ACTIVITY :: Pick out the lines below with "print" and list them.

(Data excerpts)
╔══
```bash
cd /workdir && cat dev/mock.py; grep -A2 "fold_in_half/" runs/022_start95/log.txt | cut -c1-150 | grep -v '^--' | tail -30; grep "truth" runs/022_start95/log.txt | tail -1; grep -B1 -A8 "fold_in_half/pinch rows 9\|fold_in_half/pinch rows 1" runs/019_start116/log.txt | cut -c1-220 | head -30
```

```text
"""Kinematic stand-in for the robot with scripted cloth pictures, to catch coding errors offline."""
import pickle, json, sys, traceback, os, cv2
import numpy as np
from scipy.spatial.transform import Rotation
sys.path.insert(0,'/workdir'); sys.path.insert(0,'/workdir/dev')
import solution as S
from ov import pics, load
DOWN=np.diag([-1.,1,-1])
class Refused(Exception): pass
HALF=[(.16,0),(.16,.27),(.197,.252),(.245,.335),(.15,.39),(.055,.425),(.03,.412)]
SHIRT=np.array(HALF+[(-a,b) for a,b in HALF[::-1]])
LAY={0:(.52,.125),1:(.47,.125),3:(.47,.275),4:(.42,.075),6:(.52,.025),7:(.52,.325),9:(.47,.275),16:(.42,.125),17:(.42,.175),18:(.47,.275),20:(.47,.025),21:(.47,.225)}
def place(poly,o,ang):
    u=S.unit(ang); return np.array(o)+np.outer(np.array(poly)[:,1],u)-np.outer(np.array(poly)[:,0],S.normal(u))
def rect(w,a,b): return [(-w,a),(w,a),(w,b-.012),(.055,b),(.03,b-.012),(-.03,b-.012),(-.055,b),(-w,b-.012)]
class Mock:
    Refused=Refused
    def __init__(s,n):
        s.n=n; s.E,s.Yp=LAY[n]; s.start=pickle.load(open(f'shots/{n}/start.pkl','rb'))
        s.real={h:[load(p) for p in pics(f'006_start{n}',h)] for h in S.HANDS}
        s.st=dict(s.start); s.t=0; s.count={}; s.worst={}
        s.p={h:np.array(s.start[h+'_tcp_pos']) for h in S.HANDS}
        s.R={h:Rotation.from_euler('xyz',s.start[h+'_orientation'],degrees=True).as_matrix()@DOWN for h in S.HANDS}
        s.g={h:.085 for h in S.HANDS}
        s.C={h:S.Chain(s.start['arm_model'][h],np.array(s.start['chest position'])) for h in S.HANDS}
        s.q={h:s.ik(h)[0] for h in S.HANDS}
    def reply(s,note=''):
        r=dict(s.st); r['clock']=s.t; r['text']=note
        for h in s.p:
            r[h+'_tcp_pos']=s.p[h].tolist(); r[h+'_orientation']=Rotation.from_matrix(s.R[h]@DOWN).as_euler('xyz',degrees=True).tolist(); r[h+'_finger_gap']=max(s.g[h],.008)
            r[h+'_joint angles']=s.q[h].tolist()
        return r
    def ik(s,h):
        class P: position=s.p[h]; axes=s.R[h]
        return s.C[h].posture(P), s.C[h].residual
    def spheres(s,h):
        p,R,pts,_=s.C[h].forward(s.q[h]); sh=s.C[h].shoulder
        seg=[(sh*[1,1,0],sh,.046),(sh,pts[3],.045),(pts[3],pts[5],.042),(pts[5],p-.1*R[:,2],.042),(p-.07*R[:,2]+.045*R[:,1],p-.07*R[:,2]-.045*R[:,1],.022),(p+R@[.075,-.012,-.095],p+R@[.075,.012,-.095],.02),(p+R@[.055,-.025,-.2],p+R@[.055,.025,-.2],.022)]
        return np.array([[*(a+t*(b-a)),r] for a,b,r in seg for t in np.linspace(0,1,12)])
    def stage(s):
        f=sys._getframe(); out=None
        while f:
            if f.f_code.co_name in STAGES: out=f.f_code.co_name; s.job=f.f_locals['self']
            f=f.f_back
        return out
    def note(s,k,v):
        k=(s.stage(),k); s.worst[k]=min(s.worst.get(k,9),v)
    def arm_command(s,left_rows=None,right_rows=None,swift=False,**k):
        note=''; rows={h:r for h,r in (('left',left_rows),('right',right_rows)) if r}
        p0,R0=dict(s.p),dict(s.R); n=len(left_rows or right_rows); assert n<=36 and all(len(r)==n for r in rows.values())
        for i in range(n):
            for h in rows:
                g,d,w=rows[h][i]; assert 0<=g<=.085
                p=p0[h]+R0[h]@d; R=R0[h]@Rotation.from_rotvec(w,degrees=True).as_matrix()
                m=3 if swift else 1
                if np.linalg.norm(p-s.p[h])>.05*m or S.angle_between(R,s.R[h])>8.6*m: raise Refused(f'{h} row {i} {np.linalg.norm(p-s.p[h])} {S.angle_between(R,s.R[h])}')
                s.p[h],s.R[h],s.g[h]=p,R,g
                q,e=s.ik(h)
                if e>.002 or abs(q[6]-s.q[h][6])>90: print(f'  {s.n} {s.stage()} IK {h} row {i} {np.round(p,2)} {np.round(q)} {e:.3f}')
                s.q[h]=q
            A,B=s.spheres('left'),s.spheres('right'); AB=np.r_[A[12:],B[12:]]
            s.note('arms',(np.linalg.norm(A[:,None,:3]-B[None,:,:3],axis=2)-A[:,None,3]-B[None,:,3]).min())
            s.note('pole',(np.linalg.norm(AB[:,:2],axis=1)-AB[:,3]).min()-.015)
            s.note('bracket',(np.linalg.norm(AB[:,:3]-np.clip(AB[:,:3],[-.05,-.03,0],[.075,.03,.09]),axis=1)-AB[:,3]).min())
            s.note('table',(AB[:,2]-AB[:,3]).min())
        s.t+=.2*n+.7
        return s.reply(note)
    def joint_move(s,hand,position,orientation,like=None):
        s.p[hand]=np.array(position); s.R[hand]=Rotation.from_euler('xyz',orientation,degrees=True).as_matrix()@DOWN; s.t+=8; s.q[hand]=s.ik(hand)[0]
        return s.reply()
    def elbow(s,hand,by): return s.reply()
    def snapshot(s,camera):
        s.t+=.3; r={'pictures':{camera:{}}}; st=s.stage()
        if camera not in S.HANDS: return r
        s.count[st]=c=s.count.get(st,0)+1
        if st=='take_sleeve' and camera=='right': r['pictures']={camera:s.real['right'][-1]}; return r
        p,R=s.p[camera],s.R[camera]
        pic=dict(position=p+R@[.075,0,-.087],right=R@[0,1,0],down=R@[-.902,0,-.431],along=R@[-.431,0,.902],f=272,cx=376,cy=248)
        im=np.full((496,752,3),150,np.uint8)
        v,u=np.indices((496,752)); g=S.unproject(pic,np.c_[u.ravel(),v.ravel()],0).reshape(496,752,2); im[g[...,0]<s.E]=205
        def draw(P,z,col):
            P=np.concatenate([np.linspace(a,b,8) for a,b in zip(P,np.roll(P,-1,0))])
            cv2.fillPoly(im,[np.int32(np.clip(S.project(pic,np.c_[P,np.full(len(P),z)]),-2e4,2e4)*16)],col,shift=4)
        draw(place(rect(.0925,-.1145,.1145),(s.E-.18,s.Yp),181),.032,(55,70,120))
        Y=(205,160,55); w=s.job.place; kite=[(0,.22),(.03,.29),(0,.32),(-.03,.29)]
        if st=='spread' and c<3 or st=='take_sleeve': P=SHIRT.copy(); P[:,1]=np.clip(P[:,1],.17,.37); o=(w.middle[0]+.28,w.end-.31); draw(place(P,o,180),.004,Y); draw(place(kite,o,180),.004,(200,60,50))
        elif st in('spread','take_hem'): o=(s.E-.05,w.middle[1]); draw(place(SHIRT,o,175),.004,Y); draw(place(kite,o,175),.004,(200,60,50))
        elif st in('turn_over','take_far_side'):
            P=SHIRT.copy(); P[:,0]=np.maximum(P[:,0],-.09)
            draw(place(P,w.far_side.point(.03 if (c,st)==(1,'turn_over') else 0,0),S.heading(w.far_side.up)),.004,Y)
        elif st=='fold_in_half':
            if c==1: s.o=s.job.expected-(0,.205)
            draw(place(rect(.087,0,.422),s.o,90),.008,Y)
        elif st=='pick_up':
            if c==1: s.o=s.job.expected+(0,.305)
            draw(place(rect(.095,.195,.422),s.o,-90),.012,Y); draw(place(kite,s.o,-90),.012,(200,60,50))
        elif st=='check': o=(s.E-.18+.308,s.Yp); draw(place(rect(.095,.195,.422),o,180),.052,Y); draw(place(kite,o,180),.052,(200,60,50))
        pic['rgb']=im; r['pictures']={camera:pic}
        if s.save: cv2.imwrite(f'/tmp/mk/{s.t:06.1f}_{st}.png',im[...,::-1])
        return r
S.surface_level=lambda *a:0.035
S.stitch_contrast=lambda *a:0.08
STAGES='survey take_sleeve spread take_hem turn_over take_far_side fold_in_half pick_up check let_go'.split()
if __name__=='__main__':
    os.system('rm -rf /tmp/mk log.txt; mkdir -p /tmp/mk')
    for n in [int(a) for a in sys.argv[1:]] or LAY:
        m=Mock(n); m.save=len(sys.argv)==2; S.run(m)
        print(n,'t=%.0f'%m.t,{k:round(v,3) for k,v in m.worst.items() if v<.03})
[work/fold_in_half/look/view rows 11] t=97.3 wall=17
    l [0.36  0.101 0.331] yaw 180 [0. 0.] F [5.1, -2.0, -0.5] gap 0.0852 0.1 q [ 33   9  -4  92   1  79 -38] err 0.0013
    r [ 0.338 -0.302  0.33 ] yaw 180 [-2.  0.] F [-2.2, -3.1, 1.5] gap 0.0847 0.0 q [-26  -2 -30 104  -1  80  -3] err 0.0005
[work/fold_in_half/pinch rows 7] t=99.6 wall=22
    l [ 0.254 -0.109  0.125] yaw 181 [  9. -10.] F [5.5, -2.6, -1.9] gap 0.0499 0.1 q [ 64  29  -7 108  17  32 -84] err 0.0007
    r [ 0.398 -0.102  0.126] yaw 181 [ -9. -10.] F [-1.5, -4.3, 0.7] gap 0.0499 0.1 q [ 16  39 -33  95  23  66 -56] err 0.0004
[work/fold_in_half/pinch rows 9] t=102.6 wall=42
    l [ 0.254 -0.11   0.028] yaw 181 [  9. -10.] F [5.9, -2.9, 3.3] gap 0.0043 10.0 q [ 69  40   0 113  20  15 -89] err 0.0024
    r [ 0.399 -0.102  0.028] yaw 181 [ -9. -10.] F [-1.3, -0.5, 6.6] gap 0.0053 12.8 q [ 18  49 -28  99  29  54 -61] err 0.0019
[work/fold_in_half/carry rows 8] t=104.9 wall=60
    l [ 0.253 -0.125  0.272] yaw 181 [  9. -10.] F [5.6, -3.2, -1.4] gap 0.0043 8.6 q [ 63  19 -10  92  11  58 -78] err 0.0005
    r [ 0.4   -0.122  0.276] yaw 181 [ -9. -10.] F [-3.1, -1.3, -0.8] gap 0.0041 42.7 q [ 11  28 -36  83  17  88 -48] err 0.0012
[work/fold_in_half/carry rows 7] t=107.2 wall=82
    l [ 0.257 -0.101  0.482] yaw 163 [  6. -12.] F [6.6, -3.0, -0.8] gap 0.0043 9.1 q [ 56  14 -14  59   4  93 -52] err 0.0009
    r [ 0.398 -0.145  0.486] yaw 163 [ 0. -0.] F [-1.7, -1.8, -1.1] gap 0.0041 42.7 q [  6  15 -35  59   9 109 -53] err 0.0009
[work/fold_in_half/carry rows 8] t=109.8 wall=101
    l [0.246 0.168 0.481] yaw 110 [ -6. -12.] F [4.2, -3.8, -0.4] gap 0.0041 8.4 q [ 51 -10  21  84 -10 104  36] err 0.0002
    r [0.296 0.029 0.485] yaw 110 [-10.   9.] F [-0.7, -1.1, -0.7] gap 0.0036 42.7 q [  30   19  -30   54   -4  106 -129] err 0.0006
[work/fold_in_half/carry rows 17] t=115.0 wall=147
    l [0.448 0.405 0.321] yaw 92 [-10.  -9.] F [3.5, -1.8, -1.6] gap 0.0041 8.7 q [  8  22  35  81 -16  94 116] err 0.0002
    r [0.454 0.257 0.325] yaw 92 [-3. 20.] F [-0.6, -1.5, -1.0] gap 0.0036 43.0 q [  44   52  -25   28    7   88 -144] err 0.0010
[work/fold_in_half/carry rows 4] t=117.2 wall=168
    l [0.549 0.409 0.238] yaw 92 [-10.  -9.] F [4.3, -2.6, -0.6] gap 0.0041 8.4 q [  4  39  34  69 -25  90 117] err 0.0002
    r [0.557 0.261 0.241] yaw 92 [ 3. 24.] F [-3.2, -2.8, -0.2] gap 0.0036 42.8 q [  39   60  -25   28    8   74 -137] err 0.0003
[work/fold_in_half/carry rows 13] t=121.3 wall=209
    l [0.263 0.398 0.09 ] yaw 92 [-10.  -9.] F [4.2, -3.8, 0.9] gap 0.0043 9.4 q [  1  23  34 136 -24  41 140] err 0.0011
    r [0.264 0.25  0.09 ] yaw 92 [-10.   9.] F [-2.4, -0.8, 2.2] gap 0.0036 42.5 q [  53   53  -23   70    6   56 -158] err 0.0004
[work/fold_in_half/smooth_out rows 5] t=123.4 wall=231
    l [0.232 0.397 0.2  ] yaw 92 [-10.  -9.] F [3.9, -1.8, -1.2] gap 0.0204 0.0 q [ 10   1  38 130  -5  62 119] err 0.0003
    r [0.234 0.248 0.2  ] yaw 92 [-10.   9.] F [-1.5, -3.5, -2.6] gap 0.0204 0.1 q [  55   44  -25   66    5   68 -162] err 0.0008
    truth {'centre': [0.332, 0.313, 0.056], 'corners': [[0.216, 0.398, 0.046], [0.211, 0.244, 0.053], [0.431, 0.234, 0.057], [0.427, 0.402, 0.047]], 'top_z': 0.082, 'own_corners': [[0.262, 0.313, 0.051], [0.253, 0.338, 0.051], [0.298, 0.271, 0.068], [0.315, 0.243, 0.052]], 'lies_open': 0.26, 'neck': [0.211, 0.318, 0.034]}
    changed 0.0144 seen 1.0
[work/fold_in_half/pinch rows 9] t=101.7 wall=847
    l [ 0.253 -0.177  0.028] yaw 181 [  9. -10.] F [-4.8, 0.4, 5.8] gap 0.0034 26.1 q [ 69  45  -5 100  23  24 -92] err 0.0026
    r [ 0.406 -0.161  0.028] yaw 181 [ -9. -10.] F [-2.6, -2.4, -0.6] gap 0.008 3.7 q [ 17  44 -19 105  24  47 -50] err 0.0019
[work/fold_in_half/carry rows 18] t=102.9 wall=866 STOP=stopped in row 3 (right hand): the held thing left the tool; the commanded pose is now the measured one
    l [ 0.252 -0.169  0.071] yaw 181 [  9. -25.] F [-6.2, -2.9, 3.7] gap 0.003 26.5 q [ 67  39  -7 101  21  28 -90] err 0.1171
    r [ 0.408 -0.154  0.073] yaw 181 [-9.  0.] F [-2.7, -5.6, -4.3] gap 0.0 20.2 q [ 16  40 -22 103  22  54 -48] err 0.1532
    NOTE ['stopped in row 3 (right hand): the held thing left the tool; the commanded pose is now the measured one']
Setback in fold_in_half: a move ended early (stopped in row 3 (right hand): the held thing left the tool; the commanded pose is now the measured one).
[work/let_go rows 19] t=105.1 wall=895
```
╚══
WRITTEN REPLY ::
                if e>.002 or abs(q[6]-s.q[h][6])>90: print(f'  {s.n} {s.stage()} IK {h} row {i} {np.round(p,2)} {np.round(q)} {e:.3f}')
        print(n,'t=%.0f'%m.t,{k:round(v,3) for k,v in m.worst.items() if v<.03})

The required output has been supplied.